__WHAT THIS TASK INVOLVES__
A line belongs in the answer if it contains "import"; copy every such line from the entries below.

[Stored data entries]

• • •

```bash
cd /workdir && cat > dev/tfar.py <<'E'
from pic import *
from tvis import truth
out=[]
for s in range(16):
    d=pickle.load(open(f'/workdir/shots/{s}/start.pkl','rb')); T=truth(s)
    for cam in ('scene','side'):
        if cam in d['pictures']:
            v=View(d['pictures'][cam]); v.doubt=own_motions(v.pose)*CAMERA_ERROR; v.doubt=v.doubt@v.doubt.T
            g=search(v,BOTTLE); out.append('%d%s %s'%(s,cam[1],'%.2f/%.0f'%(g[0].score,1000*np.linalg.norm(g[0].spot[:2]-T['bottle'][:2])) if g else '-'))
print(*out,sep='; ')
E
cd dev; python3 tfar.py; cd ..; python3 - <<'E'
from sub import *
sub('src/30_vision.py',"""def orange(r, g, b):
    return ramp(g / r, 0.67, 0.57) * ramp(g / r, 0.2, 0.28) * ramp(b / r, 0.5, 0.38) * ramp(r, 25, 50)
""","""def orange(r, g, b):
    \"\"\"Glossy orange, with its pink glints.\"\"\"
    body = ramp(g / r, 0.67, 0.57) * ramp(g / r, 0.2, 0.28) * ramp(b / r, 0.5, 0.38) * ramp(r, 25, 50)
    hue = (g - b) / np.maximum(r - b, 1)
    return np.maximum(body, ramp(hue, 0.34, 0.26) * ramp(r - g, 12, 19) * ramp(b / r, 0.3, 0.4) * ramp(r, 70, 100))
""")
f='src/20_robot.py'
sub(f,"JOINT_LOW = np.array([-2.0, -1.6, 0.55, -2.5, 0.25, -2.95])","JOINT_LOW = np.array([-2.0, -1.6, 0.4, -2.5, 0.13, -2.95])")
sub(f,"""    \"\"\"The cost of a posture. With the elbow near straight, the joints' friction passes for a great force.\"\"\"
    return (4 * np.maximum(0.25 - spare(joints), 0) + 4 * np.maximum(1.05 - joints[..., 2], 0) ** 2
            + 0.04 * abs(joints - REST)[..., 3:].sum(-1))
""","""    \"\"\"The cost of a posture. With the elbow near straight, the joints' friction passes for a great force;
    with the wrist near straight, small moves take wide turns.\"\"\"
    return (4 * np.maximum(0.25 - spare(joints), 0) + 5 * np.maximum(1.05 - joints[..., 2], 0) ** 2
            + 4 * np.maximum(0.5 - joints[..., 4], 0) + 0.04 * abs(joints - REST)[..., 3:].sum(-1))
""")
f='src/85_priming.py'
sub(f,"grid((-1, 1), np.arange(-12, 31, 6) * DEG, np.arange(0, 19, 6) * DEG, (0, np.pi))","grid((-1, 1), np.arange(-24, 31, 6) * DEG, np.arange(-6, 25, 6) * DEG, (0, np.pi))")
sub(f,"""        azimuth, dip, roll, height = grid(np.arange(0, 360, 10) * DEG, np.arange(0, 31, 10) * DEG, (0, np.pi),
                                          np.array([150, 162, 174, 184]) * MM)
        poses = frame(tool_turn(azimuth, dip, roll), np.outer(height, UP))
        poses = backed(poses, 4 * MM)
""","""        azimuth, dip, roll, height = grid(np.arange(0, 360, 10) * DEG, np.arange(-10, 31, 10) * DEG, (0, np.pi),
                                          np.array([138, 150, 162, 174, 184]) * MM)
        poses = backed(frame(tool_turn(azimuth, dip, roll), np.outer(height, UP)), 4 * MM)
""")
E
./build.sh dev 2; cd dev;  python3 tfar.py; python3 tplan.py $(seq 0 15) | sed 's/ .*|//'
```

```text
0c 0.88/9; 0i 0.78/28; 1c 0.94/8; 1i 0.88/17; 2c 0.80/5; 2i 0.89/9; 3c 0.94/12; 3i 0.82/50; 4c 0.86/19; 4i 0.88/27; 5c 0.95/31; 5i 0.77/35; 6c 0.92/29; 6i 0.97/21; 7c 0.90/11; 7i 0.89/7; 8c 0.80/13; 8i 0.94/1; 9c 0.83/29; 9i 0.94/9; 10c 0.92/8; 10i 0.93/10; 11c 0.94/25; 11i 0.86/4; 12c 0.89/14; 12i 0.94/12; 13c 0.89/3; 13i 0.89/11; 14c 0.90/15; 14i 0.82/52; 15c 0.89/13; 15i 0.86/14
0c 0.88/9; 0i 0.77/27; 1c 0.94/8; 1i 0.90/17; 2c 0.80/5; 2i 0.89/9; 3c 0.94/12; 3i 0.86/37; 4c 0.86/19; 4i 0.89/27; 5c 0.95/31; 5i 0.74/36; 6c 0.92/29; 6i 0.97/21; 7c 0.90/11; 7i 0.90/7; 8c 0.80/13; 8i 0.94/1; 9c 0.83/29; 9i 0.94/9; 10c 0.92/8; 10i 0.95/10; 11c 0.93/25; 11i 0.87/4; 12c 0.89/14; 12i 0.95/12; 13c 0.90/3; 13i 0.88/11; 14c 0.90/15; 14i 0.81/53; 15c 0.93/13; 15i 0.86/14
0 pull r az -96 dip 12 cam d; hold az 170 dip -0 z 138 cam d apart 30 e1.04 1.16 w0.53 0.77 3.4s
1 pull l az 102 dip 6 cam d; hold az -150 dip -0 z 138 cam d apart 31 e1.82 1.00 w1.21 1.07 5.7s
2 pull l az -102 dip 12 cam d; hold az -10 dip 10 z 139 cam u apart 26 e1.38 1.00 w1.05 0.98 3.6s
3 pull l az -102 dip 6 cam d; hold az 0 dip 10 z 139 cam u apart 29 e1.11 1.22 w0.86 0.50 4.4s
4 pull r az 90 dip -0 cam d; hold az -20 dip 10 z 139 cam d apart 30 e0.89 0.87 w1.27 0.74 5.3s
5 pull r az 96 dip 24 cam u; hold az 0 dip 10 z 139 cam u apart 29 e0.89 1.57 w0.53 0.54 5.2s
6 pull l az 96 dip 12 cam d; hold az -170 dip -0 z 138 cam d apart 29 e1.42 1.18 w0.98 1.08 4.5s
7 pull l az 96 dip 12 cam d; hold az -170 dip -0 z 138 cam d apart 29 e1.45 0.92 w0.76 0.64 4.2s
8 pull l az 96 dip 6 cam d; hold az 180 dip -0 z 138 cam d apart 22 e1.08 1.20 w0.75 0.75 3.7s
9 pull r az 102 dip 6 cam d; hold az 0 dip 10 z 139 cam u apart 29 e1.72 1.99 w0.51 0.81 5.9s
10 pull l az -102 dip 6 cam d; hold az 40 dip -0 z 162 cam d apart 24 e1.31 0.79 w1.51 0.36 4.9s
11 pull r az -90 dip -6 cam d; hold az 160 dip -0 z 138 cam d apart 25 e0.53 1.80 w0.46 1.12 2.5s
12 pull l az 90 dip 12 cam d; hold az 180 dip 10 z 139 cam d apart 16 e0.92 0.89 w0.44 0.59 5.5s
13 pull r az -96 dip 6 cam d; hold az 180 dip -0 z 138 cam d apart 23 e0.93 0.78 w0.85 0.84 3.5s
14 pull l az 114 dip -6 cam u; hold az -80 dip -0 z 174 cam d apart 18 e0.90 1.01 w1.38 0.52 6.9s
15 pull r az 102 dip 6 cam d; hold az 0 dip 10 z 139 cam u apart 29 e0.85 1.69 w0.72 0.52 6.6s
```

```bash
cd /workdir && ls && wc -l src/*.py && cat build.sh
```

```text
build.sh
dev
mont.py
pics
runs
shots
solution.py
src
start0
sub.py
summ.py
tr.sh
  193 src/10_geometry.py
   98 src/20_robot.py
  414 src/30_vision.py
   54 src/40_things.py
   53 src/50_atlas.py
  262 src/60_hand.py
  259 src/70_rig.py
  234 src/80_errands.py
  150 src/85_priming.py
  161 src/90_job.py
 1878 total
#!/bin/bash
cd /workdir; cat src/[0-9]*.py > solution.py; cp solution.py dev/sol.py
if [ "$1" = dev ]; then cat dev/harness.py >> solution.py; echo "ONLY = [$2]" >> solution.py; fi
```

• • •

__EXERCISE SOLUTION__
from pic import *
from tvis import truth
from sub import *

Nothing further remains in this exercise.